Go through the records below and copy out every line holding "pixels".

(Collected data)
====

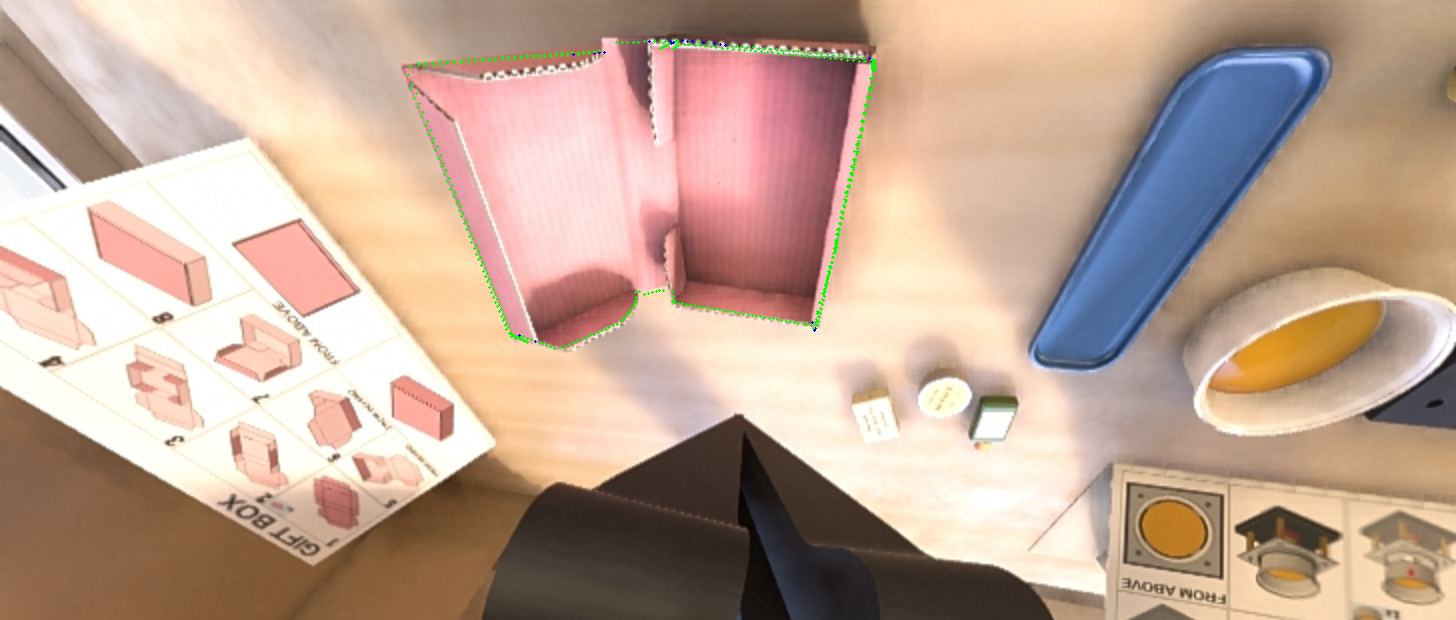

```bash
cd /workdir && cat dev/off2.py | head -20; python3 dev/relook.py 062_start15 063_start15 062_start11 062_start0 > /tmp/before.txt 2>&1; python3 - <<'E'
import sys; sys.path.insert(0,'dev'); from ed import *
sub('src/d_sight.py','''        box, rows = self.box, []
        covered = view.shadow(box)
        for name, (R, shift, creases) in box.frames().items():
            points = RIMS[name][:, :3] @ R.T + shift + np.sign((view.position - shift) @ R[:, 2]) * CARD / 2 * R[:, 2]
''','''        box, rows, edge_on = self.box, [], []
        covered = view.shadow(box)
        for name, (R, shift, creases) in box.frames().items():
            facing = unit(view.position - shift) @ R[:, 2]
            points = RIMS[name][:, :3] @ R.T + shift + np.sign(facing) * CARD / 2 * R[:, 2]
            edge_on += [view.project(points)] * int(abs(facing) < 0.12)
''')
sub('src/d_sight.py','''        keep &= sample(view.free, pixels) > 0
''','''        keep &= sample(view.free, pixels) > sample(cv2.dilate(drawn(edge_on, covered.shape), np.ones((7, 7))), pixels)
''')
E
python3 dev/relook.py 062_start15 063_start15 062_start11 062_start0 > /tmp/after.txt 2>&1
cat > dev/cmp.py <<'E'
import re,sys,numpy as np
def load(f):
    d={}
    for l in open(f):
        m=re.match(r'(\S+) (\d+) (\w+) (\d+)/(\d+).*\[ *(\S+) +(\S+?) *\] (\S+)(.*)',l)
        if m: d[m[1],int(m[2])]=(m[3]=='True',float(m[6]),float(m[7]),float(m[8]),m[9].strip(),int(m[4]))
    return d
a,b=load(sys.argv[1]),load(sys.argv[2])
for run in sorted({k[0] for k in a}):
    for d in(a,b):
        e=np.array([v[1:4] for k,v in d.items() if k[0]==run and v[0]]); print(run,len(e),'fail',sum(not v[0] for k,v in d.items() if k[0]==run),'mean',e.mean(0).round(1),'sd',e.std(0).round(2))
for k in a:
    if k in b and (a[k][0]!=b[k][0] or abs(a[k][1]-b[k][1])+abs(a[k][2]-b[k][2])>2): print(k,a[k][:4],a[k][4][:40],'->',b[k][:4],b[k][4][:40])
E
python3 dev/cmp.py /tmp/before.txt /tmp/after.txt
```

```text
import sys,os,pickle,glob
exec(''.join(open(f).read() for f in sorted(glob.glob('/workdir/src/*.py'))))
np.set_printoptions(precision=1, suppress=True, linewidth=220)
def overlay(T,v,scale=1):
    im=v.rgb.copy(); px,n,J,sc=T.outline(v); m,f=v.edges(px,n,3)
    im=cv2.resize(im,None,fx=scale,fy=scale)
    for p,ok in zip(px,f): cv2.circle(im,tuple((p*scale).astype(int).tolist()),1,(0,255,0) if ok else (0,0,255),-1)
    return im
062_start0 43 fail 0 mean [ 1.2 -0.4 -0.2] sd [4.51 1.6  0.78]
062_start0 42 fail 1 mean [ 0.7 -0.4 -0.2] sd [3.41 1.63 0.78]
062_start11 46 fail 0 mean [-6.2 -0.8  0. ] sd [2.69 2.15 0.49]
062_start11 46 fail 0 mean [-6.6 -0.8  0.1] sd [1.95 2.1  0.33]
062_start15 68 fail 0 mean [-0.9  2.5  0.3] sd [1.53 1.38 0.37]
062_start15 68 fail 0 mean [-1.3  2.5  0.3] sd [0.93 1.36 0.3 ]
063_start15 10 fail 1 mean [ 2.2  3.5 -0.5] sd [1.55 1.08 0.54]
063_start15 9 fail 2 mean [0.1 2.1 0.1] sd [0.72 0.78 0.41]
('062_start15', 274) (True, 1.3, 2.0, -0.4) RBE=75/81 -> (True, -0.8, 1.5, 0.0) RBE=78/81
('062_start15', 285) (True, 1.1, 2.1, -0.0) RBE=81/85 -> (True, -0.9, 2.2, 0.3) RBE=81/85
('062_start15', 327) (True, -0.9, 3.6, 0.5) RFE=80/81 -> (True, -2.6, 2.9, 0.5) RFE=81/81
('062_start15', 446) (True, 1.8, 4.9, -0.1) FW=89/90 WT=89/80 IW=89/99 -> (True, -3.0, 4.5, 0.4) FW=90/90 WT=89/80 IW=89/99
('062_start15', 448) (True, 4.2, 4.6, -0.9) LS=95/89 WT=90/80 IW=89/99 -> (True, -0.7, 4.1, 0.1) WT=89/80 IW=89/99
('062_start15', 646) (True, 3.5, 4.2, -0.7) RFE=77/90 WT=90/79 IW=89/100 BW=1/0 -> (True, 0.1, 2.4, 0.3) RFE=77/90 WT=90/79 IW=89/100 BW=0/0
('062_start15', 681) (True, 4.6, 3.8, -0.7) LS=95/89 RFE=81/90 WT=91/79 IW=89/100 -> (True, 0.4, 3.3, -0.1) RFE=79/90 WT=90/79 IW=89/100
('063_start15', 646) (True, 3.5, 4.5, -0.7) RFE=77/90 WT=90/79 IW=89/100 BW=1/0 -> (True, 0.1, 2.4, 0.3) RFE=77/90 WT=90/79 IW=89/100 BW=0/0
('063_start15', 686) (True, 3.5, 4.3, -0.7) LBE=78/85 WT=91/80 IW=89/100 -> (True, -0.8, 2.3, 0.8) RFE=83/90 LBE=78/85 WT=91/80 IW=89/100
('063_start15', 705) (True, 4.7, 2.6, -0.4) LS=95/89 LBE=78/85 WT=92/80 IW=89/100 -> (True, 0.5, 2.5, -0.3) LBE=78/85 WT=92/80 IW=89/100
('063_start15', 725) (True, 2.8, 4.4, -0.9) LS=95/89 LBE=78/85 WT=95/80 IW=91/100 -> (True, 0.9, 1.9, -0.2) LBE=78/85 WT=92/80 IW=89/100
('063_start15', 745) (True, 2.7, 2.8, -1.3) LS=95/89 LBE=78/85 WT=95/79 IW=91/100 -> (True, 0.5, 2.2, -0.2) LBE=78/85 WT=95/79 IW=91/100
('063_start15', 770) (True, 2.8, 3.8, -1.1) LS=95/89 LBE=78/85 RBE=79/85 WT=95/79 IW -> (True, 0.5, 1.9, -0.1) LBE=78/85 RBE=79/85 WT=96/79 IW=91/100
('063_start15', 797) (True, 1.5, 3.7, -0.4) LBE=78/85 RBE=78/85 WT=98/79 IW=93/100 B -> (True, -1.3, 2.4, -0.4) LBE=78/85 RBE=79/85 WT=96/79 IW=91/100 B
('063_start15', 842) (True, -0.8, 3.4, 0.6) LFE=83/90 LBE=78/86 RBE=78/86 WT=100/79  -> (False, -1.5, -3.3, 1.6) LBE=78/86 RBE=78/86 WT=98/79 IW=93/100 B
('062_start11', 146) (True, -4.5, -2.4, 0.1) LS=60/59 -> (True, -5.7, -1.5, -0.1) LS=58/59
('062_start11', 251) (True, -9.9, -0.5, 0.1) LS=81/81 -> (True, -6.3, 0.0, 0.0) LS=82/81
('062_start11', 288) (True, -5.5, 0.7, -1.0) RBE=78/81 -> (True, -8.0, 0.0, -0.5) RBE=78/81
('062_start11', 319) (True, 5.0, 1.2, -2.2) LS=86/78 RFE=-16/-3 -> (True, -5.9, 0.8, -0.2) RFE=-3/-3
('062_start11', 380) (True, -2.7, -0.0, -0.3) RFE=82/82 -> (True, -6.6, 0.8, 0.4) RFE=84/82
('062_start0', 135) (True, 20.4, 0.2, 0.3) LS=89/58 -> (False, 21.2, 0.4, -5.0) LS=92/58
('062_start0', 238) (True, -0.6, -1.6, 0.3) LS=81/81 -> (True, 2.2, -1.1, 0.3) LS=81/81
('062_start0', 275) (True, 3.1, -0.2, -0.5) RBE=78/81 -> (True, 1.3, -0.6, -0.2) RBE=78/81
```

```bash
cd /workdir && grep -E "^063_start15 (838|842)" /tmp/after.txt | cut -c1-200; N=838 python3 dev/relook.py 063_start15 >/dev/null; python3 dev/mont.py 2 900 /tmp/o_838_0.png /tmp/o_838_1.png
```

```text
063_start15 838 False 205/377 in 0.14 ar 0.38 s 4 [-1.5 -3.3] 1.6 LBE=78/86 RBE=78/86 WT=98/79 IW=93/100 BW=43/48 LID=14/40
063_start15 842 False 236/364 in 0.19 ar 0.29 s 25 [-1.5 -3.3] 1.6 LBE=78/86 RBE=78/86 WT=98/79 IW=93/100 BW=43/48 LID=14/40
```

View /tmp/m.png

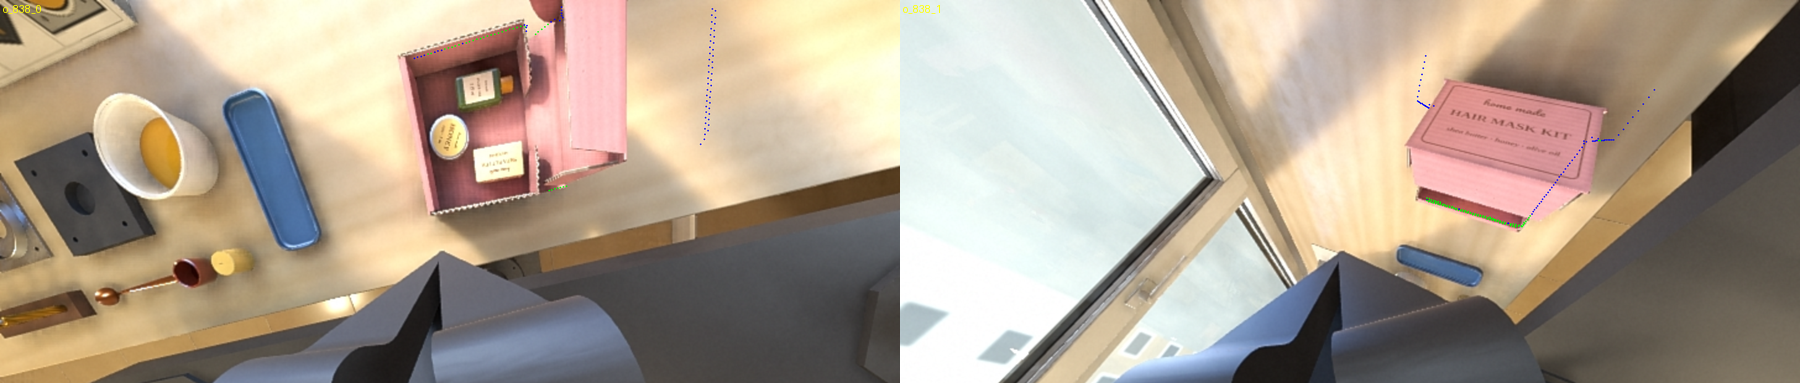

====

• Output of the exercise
sub('src/d_sight.py','''        keep &= sample(view.free, pixels) > 0
''','''        keep &= sample(view.free, pixels) > sample(cv2.dilate(drawn(edge_on, covered.shape), np.ones((7, 7))), pixels)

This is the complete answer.